The Story I Wasn’t Looking For…

I walked into Café des Chutes in Bend, Oregon and met a man while waiting in line to order my coffee. We ended up sitting down together and what came next changed the way I think about everything I'm building.

Peter Korn, who I met in line and Bill Herzberg are traveling out of Portland, with no real plan but to find cool places to ride. They're retired. They're unhurried. And they are two of the most quietly inspiring people I've met in a long time.

Bill was diagnosed with muscular dystrophy at 17, though the symptoms started earlier. Over the years the disease has taken most of his ability to walk. He can manage a few steps, but not many. What he can do is ride his recumbent bike. That bike is his freedom. His way of staying in the world on his own terms.

A few years ago, Bill and Peter rode around Thailand, Laos, and Vietnam together. Not a trip to the local park. Southeast Asia. Mountains, heat, roads that test anyone and Bill was there for all of it.

The adventure didn't stop when his body changed. It adapted.

A Story from Vietnam

During that trip, Bill needed to use a restroom. A family let him into their home. And there, in that house, was a person confined to bed. Unable to get up. Unable to get out.

He looked at that person and understood something immediately, they probably had the strength to ride a bike, to get outside, to move through the world. What they didn't have was the equipment.

The gap between capability and access. Between the will to move and the means to do it. For millions of people in rural and underserved communities around the world, the right adaptive equipment doesn't exist, not because the need isn't there, but because no one has brought it to them.

What if older adaptive equipment, the kind sitting unused in garages and storage rooms across the country, could find its way to the people who need it most? What if the equipment that changed one person's life could change another's?

That idea is sitting with me now. Hard.

Two Lives Worth Knowing About

Bill isn't just a rider. He's a retired physician and a travel guidebook writer, contributor to Lonely Planet and Let's Go. He has spent his life helping other people find their way around the world, even as his own world was quietly narrowing physically. The irony of that isn't lost on either of us.

Peter is a retired journalist. He is also, simply, a good friend. The kind who doesn't disappear when things get harder. The kind who gets on a bike next to you and rides through Vietnam without making it a big deal. In a world that talks a lot about community and support, Peter is someone who actually shows up.

Their friendship is its own story. Two people who kept choosing adventure together, adapting the format but never the spirit.

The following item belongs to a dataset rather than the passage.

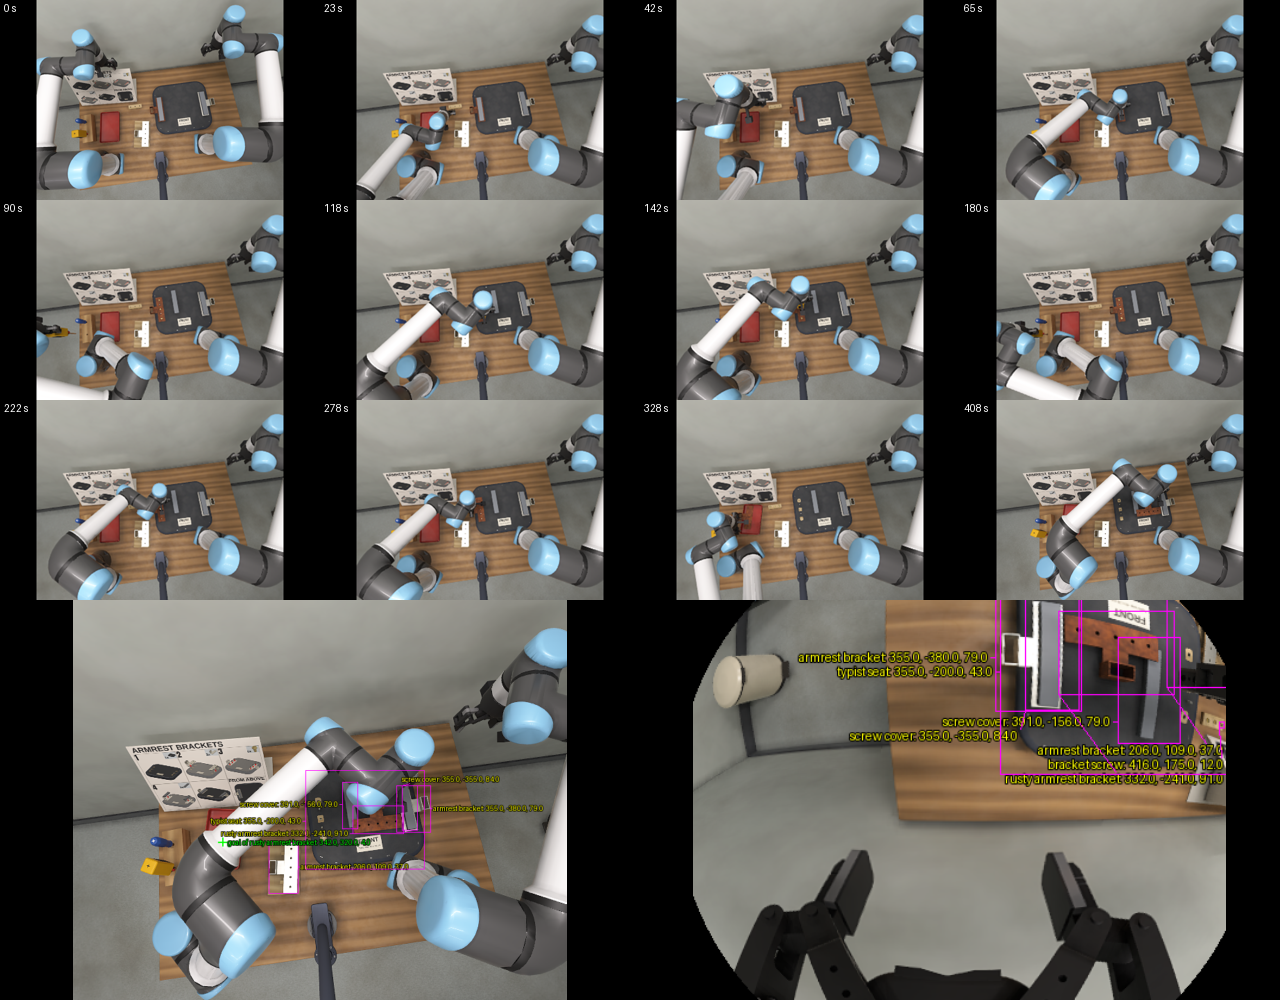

What This Means for Project Día por Día

I started this project with a belief that human beings are most deeply connected not through their highlights — but through their hardships. That the moments we don't talk about are the ones where we actually find each other.

Yesterday proved that right before I've even left Bend.

I hadn't ridden a mile yet. I hadn't crossed a border or documented a single conversation on the road. And yet here was exactly the kind of story Project Día por Día exists to find and share sitting across from me over coffee, completely by accident.

Bill's story is not about what muscular dystrophy took from him. It's about what he refused to let it take. The adventures in Southeast Asia. The guidebooks. The recumbent bike rolling through the west right now with his friend beside him.

The adventure doesn't stop. You just need to adapt.

That might be the most important thing anyone has said to me since I started planning this journey. And I heard it not from a motivational speaker or a book, but from a man who has been living it quietly for decades, without making a fuss about it.

Project Día por Día is a storytelling initiative about human connection through hardship and resilience. Chapter One begins in June 2026 — 5,000 miles from Norway to Portugal. But as it turns out, the stories start before you even leave home.